なるほど、プロの数値との違いがわかるというだけでも、選手にとっては自分に何が足りないのかが判断でき、また何を目標にすべきかということも明確になる。ただし、FC東京であっても実はまだ「knows」を導入したばかりで、使い方も「まだ初歩的な段階で手探りの状態」(山本トレーナー)なのだそう。
しかし、データをとればとるだけ、システムへの理解度も、そして個々の選手の把握度も深まっていくはずだ。高校年代のU-18だけでなく、中学年代のU-15でも「knows」が活用されているFC東京。育成年代の強化は、日本サッカーの未来へとつながる投資でもある。今後FC東京からどんな選手が育っていくのか、興味深く見守っていきたい。
ところで、冒頭で述べたJ1リーグの各スタジアムに設置されているトラッキングシステムで採取されたデータは、その一部がJリーグ公式サイトで公開されている。面白いのが、チームの平均走行距離のランキング(7月7日現在)で、首位のFC東京は下から4番目の15位。3位川崎フロンターレに至っては下から2番目の17位であり、いずれも平均以下の数値だ。

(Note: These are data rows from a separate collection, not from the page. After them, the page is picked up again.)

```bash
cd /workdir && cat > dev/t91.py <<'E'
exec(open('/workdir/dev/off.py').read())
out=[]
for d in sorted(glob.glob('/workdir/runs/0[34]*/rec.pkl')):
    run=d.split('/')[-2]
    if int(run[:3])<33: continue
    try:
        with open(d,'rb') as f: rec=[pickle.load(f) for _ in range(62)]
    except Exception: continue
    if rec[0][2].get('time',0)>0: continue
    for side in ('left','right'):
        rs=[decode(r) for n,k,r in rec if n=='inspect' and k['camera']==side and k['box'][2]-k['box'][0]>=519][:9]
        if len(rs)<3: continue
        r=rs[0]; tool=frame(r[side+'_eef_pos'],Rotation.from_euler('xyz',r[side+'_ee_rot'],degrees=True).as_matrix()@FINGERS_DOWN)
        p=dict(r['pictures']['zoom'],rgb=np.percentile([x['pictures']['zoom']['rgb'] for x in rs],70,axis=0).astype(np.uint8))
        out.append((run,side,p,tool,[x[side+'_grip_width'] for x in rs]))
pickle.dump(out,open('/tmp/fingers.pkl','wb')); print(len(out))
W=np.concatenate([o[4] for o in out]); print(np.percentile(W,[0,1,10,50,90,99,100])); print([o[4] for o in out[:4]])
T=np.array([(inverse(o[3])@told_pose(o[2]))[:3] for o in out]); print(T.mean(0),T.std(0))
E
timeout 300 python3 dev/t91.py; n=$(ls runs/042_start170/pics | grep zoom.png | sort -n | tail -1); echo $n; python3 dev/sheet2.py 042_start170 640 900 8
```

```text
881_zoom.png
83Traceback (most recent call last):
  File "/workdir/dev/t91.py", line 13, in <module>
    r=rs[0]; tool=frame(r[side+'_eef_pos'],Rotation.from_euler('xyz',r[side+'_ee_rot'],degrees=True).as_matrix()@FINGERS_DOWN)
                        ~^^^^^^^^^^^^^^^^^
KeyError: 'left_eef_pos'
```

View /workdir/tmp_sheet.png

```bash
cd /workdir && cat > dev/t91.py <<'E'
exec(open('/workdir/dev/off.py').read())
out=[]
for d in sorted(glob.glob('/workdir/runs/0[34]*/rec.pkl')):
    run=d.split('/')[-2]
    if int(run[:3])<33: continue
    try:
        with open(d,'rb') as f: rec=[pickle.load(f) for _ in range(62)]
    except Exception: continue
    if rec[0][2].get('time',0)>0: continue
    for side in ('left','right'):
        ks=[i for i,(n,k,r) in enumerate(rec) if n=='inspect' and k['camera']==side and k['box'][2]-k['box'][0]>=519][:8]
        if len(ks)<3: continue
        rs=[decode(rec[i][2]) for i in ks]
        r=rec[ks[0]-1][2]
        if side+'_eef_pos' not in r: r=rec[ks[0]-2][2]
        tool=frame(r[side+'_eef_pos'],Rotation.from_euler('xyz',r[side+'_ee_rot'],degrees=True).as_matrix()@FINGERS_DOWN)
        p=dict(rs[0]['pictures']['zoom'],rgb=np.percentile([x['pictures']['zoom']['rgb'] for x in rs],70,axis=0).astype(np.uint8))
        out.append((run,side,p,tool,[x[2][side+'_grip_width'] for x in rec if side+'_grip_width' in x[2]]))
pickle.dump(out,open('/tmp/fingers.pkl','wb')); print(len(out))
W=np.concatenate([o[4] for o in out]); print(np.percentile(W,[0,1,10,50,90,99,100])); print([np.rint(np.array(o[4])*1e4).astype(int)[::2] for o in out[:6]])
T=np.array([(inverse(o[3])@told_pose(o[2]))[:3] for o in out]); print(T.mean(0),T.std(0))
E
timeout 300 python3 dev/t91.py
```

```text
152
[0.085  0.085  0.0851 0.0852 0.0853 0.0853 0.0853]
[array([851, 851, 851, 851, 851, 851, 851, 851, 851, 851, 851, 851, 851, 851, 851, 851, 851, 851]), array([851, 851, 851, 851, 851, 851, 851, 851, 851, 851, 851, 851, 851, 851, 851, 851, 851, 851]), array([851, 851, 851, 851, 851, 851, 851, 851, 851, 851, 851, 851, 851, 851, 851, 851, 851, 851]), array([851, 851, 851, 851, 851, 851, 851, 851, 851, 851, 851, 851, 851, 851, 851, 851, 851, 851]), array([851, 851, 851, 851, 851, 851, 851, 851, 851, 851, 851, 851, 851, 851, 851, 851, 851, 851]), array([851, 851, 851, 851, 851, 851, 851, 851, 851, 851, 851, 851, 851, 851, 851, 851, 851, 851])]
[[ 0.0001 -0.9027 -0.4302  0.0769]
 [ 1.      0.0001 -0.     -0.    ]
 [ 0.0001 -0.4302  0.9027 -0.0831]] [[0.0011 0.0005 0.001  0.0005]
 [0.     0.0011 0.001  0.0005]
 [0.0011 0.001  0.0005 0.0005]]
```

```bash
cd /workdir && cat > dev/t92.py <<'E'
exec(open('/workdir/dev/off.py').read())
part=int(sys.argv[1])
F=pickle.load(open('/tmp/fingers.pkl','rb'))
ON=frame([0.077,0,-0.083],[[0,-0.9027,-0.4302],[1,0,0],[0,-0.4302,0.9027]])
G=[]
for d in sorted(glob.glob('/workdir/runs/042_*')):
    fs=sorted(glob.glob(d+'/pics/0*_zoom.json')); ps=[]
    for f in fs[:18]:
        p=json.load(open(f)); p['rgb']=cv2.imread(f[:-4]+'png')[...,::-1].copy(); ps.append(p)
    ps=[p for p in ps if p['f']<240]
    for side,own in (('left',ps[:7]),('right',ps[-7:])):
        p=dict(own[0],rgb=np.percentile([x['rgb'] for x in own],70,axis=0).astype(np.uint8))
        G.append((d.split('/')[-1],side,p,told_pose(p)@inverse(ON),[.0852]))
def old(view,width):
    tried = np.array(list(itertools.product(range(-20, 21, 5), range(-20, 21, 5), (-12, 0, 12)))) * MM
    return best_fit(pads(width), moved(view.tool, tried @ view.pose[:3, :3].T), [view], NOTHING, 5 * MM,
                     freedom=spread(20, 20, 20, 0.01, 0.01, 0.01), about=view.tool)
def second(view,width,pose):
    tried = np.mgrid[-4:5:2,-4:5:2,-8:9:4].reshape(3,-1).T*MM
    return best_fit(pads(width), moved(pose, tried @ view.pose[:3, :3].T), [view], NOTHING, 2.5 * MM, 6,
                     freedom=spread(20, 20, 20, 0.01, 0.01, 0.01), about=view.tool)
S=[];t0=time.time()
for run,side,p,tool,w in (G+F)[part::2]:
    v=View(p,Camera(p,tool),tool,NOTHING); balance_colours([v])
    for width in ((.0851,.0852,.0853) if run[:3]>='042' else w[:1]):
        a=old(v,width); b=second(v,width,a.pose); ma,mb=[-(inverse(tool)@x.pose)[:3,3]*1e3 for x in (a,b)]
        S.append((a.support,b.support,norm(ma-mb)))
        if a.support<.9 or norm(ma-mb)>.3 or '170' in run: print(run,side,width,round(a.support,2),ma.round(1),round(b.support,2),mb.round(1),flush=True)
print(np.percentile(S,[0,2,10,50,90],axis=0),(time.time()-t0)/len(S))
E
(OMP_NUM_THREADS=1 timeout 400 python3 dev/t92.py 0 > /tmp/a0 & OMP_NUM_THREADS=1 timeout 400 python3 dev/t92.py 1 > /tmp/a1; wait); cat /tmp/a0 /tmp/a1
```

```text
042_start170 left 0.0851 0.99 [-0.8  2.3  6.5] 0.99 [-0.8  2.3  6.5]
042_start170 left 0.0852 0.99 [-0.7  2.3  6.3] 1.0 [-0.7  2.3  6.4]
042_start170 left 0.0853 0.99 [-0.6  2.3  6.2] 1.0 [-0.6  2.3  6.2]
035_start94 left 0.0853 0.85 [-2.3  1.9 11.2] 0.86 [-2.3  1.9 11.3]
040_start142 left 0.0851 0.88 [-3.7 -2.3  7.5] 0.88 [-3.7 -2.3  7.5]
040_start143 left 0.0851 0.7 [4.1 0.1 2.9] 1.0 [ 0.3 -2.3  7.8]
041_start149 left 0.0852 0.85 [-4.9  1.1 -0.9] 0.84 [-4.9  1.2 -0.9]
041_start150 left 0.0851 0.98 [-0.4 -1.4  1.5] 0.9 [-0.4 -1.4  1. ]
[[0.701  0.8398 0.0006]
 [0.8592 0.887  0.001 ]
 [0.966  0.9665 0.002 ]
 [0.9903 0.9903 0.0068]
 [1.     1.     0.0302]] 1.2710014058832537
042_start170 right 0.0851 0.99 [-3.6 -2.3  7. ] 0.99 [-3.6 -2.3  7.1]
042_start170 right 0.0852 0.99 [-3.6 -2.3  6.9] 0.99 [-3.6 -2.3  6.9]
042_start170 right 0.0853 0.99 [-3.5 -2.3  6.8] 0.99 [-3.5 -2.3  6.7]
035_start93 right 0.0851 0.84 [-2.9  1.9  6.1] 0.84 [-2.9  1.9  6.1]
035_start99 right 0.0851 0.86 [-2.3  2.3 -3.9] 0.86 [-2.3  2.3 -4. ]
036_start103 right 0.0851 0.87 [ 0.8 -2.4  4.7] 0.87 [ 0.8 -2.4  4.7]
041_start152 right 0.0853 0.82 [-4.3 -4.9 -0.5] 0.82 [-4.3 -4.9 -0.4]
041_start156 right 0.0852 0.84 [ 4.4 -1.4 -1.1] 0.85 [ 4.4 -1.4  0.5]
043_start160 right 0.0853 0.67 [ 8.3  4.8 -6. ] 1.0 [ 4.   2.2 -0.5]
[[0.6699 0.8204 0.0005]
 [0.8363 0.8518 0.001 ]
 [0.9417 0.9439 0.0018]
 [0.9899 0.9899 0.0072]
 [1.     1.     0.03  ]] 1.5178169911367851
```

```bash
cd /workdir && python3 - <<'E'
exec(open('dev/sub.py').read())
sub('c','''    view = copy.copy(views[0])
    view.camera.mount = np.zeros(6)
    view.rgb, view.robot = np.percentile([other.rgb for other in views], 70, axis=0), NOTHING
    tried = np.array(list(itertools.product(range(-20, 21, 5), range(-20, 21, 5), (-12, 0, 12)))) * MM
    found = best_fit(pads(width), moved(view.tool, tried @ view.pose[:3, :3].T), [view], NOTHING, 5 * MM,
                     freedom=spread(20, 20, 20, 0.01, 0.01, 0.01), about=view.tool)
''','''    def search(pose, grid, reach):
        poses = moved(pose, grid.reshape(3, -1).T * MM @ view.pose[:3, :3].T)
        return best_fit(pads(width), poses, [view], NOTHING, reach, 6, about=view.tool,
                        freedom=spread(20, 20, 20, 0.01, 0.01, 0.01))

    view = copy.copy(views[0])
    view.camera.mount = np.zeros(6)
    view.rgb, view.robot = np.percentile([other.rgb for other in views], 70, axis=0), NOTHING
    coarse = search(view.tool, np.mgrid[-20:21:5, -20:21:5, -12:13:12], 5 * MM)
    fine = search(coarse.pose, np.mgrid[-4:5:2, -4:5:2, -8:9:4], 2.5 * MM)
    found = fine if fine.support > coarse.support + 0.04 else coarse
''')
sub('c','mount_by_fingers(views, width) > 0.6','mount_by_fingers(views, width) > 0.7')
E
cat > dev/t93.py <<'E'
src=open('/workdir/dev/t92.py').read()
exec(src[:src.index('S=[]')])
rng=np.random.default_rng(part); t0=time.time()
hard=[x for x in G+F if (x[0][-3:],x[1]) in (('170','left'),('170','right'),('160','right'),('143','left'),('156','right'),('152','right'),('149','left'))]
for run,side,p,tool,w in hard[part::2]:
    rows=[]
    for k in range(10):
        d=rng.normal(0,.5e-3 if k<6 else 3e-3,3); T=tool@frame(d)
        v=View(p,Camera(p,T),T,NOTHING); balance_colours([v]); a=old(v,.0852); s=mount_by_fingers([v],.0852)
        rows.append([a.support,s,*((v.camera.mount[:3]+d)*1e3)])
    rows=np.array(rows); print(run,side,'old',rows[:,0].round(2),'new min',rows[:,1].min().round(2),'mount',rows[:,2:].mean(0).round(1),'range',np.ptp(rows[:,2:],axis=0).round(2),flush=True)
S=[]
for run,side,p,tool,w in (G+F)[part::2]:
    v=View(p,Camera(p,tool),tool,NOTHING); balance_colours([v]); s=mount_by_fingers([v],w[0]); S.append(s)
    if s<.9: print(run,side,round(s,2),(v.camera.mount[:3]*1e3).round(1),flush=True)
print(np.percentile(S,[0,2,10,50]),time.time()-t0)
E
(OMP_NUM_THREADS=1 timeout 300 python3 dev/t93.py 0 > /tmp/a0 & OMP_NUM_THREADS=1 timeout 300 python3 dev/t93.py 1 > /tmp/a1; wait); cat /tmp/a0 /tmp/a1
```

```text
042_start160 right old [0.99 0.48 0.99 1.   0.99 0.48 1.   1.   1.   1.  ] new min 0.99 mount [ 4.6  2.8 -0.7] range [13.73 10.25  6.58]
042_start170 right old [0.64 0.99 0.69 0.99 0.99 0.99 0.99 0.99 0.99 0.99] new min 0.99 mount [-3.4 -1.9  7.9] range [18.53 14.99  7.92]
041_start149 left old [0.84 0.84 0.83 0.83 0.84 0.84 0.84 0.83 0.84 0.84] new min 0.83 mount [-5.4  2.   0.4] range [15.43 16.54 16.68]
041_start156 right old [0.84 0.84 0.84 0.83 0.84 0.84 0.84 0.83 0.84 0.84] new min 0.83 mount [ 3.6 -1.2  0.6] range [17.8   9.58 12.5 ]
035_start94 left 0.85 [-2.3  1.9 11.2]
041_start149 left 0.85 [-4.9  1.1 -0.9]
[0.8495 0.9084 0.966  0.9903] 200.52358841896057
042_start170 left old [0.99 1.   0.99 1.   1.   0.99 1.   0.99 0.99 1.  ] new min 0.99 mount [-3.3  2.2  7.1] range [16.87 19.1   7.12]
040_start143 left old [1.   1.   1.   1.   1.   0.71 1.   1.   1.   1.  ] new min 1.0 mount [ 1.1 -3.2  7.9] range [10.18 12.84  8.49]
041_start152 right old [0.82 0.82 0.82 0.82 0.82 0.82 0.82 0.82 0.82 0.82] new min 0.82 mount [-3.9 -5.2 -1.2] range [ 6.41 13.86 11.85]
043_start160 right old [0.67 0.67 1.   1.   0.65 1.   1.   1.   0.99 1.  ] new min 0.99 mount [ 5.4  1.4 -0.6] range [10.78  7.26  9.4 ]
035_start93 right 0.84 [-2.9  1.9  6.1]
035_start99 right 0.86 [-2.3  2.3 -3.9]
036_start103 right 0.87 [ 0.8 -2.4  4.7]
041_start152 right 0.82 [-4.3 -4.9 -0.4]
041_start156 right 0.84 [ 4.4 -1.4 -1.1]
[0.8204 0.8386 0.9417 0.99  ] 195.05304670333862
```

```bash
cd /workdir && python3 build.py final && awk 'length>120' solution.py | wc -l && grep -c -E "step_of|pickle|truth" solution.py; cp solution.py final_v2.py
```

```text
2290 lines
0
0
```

山本トレーナーがいみじくも語っていたように、ゲームを支配しているチームが、走る距離が多いとは限らない。ところが、1試合でのスプリント回数におけるチーム平均値のランキングでは、FC東京は2位に躍り出る。一方川崎フロンターレは16位。堅守速攻型のFC東京と、丁寧にパスを回して相手ゴールに向かう川崎の戦術の違いが如実に現れている。
次節は川崎フロンターレを迎えての多摩川クラシコ。
俺たちはチャレンジャー。
王者を相手にホーム 味スタで挑み、東京が勝つ。#多摩川クラシコ#CROSSTHETAMAGAWA#味スタを青赤に染めろ#fctokyo #tokyo pic.twitter.com/uqXcu36RKZ— FC東京【公式】?7/14(H)川崎フロンターレ戦 (@fctokyoofficial) July 7, 2019
ある意味対照的な2チームの対戦が、この週末の7月14日(日)に予定されている。多摩川を挟んだJクラブの対戦、“多摩川クラシコ”である。
スタジアムに備え付けられたトラッキングシステムで採取されたデータは、リアルタイムで両チームともに確認でき、すぐさま戦略へと活かされる。多摩川クラシコでは、どんなデータが活用され、勝利を手繰り寄せる要因となるのか。勝利のために、データの活用を積極的に進めるFC東京だが、川崎もその点では負けてはいないはず。非常に興味深い首位攻防戦が、多摩川クラシコの舞台で繰り広げられることになりそうだ。